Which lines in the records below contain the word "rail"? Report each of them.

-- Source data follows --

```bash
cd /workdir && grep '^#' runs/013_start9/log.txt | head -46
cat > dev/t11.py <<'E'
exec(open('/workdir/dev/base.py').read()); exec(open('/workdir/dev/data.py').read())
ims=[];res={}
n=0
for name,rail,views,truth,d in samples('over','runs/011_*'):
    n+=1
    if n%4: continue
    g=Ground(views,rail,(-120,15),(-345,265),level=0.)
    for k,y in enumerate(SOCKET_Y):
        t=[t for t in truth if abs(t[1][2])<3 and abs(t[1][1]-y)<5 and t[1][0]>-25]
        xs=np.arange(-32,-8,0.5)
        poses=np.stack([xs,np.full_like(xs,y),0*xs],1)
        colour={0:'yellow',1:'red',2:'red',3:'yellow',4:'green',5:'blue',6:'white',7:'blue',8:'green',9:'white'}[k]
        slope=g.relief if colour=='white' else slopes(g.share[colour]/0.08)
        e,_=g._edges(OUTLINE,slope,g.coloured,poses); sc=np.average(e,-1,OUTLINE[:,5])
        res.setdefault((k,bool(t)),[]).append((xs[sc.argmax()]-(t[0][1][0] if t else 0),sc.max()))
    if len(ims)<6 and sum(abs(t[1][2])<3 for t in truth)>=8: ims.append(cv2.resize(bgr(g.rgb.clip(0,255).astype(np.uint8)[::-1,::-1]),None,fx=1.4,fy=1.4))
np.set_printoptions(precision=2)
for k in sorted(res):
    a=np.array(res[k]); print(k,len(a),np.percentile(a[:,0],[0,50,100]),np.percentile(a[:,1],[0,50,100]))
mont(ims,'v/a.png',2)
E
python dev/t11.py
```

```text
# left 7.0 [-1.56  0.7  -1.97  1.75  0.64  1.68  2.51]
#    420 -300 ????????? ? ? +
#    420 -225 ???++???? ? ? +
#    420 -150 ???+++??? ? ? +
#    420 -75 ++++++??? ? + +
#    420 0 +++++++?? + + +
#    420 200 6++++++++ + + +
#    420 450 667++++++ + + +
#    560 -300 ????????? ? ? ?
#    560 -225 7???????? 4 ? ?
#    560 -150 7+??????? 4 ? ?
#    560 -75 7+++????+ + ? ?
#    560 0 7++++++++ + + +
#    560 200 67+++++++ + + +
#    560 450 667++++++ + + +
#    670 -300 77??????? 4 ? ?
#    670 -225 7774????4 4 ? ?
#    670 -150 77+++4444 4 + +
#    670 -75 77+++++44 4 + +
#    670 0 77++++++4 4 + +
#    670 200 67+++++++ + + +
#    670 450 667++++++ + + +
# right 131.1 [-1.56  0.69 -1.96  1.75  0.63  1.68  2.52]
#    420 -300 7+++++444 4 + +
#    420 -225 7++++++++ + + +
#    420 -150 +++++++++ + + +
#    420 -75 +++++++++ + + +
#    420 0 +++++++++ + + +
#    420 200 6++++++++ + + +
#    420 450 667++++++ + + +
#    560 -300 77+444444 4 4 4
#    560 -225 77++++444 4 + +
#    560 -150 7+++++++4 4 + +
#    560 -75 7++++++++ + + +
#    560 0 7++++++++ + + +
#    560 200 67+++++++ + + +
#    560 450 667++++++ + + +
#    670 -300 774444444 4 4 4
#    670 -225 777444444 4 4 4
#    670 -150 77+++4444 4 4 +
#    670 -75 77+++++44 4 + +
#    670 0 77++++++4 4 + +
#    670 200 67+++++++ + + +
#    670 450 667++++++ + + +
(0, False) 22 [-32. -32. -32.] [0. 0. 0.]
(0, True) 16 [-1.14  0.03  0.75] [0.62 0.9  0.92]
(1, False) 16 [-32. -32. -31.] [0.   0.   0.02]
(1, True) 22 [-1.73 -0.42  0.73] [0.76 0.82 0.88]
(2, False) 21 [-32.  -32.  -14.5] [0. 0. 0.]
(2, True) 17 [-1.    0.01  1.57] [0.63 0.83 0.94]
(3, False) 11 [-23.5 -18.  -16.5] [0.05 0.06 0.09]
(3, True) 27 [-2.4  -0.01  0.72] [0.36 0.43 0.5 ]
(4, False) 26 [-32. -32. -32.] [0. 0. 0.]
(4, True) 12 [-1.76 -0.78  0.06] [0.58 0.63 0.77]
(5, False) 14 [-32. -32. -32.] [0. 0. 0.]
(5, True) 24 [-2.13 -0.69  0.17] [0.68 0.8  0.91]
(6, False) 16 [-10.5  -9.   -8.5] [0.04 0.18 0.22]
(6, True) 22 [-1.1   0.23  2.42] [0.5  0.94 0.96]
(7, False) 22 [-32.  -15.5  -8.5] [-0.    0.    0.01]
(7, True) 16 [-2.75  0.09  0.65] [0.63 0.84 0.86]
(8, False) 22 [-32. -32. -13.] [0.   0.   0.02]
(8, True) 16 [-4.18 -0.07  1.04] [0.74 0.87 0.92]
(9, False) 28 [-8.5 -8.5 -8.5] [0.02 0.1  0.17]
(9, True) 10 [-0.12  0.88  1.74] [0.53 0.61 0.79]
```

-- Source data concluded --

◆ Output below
for name,rail,views,truth,d in samples('over','runs/011_*'):
    g=Ground(views,rail,(-120,15),(-345,265),level=0.)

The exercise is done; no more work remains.